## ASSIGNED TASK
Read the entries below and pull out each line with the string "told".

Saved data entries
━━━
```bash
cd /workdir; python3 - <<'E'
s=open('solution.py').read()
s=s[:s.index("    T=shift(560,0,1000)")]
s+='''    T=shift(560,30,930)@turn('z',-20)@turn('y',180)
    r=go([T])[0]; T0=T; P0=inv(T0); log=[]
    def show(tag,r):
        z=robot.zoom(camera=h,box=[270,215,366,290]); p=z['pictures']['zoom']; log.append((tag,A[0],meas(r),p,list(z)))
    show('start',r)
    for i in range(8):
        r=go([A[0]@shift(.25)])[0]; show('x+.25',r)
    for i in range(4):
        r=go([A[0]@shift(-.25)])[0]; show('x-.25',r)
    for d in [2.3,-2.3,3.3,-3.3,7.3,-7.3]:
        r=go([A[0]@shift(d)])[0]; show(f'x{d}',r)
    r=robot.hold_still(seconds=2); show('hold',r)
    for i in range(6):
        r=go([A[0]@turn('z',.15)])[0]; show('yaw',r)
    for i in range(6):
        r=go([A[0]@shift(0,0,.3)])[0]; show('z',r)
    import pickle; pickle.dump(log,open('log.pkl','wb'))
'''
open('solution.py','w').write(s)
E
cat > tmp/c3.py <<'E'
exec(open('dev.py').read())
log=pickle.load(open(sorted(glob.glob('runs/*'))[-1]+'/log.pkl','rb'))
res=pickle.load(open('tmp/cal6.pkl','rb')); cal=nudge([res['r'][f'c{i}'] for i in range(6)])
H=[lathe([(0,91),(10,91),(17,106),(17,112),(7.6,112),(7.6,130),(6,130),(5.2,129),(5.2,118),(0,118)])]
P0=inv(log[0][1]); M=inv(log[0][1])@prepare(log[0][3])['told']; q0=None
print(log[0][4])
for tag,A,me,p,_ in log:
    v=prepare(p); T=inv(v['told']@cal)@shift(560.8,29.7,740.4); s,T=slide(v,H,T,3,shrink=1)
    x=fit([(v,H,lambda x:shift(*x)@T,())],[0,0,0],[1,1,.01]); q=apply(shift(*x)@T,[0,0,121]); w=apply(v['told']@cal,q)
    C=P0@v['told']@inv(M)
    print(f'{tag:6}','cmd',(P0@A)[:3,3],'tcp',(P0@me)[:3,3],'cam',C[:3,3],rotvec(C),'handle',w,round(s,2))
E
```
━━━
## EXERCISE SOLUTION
P0=inv(log[0][1]); M=inv(log[0][1])@prepare(log[0][3])['told']; q0=None
    v=prepare(p); T=inv(v['told']@cal)@shift(560.8,29.7,740.4); s,T=slide(v,H,T,3,shrink=1)
    x=fit([(v,H,lambda x:shift(*x)@T,())],[0,0,0],[1,1,.01]); q=apply(shift(*x)@T,[0,0,121]); w=apply(v['told']@cal,q)
    C=P0@v['told']@inv(M)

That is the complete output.